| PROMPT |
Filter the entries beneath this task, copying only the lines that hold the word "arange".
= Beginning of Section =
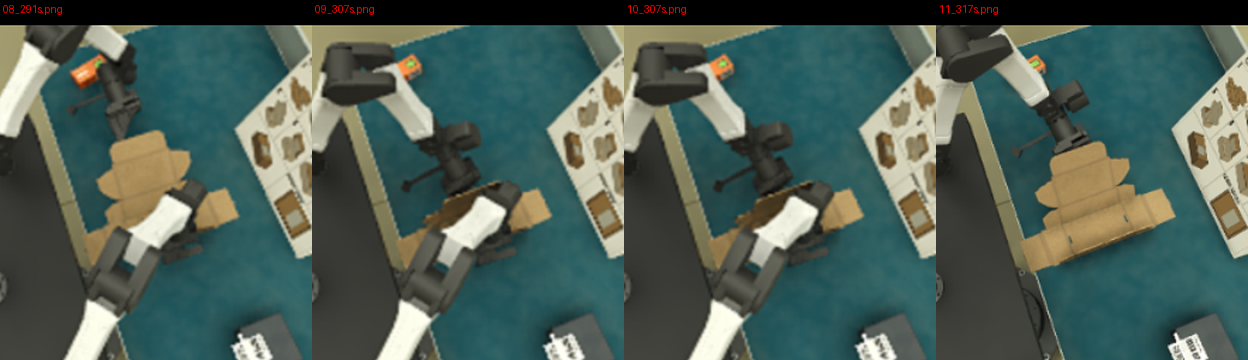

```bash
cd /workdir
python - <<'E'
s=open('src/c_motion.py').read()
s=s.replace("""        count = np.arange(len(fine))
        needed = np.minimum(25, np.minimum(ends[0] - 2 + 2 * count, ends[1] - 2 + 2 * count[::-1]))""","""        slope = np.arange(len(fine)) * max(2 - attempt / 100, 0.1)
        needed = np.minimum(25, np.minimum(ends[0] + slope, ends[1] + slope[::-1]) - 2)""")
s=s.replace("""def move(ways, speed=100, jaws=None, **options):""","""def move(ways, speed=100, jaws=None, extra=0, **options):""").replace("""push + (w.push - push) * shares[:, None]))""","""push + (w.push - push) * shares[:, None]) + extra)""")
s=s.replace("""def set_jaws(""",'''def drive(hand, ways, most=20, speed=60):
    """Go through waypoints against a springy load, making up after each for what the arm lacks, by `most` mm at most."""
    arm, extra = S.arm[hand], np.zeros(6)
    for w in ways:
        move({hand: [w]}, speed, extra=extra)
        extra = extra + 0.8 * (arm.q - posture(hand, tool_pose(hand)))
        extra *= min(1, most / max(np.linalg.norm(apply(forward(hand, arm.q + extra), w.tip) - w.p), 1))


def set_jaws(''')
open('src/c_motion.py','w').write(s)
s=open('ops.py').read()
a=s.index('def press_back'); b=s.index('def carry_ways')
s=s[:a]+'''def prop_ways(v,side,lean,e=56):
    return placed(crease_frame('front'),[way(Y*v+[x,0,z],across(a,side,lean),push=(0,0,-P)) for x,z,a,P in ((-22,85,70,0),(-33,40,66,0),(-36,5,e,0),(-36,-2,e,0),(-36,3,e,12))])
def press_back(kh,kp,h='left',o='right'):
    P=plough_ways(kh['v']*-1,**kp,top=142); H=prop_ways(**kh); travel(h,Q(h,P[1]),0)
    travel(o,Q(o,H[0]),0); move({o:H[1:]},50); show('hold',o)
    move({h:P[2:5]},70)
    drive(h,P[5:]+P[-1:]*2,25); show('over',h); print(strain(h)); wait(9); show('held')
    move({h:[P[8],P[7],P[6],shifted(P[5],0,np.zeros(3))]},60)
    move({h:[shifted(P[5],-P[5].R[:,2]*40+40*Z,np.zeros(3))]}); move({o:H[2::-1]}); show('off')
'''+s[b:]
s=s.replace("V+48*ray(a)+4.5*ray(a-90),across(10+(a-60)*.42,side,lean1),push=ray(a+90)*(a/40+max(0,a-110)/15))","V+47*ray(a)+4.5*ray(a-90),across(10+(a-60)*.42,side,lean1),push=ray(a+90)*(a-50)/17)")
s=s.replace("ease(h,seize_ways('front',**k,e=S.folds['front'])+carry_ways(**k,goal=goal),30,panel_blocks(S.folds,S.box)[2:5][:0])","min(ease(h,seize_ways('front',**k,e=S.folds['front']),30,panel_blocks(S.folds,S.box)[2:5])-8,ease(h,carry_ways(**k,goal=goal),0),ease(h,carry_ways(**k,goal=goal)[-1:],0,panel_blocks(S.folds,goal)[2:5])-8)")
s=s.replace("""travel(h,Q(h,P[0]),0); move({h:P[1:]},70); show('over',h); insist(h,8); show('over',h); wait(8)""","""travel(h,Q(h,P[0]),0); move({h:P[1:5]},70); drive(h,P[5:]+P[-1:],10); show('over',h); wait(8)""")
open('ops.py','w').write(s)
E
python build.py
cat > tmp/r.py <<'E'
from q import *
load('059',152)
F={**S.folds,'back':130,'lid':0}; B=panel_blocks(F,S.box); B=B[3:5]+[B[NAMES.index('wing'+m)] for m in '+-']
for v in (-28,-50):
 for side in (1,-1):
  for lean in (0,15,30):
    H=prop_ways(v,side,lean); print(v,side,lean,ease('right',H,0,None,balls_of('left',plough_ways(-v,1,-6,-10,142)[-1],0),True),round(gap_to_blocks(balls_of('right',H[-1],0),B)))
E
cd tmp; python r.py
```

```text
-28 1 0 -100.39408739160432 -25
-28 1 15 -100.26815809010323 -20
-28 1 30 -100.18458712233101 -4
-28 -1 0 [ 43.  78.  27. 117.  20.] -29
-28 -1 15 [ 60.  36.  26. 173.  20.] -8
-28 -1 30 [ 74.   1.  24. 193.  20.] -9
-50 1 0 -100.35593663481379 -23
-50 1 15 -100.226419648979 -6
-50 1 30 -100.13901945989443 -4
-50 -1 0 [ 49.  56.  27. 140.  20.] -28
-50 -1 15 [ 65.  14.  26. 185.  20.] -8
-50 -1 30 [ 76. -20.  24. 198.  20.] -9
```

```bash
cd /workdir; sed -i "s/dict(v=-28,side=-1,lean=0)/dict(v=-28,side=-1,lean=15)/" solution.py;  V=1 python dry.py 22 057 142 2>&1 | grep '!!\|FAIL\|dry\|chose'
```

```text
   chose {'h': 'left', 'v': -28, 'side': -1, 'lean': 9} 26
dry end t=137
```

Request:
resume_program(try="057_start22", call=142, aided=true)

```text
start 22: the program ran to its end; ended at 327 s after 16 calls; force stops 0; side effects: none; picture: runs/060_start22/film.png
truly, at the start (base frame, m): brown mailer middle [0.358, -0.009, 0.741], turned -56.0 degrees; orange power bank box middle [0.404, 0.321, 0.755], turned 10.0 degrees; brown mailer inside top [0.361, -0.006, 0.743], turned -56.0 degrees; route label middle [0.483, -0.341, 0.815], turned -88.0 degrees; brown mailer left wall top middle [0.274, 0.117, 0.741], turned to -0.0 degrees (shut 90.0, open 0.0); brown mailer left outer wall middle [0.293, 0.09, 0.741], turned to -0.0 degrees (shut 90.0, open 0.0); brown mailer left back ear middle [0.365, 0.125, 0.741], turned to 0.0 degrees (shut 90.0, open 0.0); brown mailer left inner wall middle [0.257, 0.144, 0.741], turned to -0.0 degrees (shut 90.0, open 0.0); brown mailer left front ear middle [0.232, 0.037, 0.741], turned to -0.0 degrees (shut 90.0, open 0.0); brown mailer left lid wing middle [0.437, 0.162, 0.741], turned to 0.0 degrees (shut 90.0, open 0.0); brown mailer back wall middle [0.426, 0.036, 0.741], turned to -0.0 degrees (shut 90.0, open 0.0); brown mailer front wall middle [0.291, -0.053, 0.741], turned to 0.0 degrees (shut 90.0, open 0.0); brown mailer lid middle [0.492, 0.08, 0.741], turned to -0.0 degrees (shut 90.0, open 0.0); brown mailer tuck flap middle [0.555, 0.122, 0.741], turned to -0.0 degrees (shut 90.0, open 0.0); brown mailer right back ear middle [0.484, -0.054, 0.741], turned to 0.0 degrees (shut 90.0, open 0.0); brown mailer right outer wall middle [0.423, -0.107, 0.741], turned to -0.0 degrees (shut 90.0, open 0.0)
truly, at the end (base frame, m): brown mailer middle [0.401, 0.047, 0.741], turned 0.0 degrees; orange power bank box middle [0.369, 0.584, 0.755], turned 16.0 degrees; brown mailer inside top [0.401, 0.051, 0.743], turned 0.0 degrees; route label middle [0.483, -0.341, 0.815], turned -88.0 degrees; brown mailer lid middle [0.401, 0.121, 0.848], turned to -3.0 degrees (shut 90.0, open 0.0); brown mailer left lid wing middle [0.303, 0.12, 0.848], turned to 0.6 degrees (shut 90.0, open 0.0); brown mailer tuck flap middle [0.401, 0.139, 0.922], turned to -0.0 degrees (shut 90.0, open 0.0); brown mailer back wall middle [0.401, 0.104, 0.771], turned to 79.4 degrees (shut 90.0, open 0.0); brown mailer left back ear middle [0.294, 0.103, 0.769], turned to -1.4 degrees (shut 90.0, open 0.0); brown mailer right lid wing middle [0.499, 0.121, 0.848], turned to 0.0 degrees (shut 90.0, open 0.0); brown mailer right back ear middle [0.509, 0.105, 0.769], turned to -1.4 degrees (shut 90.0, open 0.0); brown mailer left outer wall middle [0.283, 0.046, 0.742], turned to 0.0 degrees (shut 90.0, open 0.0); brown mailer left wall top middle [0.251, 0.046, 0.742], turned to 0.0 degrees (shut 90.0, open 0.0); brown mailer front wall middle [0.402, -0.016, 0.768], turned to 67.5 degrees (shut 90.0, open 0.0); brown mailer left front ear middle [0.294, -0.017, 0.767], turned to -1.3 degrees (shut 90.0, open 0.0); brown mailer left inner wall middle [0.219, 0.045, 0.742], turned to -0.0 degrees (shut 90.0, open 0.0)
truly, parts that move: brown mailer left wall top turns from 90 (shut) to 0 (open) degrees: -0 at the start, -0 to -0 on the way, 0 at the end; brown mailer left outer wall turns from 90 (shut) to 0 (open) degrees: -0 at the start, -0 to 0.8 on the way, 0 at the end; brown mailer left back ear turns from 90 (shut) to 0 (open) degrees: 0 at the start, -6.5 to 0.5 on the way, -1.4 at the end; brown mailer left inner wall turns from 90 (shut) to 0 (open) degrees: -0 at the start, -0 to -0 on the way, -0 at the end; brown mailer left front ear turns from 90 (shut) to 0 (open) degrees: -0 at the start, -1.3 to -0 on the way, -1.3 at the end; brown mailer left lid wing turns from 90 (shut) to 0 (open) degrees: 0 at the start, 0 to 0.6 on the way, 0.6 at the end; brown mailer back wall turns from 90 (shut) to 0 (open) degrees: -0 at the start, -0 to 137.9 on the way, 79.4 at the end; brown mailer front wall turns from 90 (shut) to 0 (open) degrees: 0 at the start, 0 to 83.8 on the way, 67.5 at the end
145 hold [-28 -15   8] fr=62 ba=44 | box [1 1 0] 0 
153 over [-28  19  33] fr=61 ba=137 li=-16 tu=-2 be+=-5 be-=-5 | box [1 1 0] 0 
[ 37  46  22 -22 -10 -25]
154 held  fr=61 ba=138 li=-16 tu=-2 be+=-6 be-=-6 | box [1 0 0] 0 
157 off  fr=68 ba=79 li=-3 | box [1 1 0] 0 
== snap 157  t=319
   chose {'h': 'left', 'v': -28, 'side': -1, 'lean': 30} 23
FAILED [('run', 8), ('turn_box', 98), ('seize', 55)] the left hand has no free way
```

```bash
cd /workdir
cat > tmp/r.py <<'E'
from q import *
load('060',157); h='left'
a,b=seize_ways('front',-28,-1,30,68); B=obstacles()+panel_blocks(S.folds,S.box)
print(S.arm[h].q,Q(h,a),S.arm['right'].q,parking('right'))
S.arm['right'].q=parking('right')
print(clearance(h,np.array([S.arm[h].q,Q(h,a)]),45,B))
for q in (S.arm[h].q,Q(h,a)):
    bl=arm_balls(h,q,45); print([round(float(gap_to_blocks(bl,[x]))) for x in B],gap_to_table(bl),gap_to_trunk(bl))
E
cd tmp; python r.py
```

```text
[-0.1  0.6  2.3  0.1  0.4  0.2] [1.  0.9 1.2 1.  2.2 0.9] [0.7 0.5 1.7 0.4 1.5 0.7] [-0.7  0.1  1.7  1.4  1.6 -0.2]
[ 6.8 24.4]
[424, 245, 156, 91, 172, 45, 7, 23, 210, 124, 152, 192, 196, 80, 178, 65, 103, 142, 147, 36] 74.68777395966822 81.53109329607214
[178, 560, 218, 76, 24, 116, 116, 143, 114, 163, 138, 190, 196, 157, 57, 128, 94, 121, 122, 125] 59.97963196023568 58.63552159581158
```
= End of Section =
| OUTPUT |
s=s.replace("""        count = np.arange(len(fine))
        needed = np.minimum(25, np.minimum(ends[0] - 2 + 2 * count, ends[1] - 2 + 2 * count[::-1]))""","""        slope = np.arange(len(fine)) * max(2 - attempt / 100, 0.1)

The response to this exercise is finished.